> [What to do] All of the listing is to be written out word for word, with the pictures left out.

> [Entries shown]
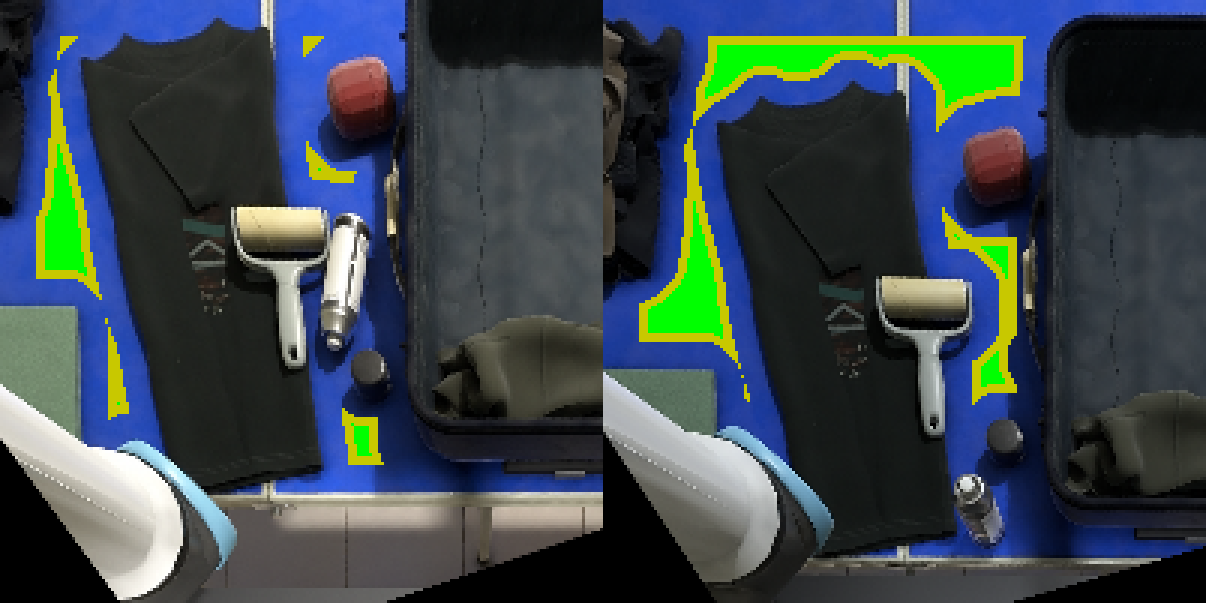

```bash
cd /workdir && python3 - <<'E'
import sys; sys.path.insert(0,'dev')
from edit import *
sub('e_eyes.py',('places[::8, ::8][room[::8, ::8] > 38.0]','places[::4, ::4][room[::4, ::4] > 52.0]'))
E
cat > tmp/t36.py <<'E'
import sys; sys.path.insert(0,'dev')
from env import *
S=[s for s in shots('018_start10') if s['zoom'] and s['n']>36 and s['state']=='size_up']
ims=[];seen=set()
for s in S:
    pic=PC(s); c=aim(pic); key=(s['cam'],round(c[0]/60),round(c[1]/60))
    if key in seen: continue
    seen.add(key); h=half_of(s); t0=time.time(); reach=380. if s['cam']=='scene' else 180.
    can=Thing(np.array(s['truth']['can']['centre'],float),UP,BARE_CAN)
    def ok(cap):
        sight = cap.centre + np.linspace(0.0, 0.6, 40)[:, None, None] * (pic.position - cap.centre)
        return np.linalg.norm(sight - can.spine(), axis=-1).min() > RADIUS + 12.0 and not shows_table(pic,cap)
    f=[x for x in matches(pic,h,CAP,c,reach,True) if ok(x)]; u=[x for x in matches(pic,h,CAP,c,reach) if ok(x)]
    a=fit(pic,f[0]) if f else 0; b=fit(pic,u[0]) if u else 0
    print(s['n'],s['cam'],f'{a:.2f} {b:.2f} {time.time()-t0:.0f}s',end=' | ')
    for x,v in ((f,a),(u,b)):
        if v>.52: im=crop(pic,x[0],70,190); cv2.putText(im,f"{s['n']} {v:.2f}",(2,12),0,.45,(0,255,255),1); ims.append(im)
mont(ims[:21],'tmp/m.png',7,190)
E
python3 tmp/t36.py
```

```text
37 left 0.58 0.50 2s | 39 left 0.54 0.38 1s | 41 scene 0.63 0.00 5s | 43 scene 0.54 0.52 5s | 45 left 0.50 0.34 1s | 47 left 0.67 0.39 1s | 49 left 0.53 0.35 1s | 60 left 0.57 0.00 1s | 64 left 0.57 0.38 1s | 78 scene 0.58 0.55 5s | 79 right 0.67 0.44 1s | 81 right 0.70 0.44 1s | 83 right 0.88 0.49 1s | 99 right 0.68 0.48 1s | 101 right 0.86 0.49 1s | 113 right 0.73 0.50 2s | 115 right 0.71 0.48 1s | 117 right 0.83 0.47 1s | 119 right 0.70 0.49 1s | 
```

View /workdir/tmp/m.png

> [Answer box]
```bash
cd /workdir && python3 - <<'E'
import sys; sys.path.insert(0,'dev')
from edit import *
sub('e_eyes.py',('places[::8, ::8][room[::8, ::8] > 38.0]','places[::4, ::4][room[::4, ::4] > 52.0]'))
E
cat > tmp/t36.py <<'E'
import sys; sys.path.insert(0,'dev')
from env import *
S=[s for s in shots('018_start10') if s['zoom'] and s['n']>36 and s['state']=='size_up']
ims=[];seen=set()
for s in S:
    pic=PC(s); c=aim(pic); key=(s['cam'],round(c[0]/60),round(c[1]/60))
    if key in seen: continue
    seen.add(key); h=half_of(s); t0=time.time(); reach=380. if s['cam']=='scene' else 180.
    can=Thing(np.array(s['truth']['can']['centre'],float),UP,BARE_CAN)
    def ok(cap):
        sight = cap.centre + np.linspace(0.0, 0.6, 40)[:, None, None] * (pic.position - cap.centre)
        return np.linalg.norm(sight - can.spine(), axis=-1).min() > RADIUS + 12.0 and not shows_table(pic,cap)
    f=[x for x in matches(pic,h,CAP,c,reach,True) if ok(x)]; u=[x for x in matches(pic,h,CAP,c,reach) if ok(x)]
    a=fit(pic,f[0]) if f else 0; b=fit(pic,u[0]) if u else 0
    print(s['n'],s['cam'],f'{a:.2f} {b:.2f} {time.time()-t0:.0f}s',end=' | ')
    for x,v in ((f,a),(u,b)):
        if v>.52: im=crop(pic,x[0],70,190); cv2.putText(im,f"{s['n']} {v:.2f}",(2,12),0,.45,(0,255,255),1); ims.append(im)
mont(ims[:21],'tmp/m.png',7,190)
E
python3 tmp/t36.py
```

```text
37 left 0.58 0.50 2s | 39 left 0.54 0.38 1s | 41 scene 0.63 0.00 5s | 43 scene 0.54 0.52 5s | 45 left 0.50 0.34 1s | 47 left 0.67 0.39 1s | 49 left 0.53 0.35 1s | 60 left 0.57 0.00 1s | 64 left 0.57 0.38 1s | 78 scene 0.58 0.55 5s | 79 right 0.67 0.44 1s | 81 right 0.70 0.44 1s | 83 right 0.88 0.49 1s | 99 right 0.68 0.48 1s | 101 right 0.86 0.49 1s | 113 right 0.73 0.50 2s | 115 right 0.71 0.48 1s | 117 right 0.83 0.47 1s | 119 right 0.70 0.49 1s | 
```

View /workdir/tmp/m.png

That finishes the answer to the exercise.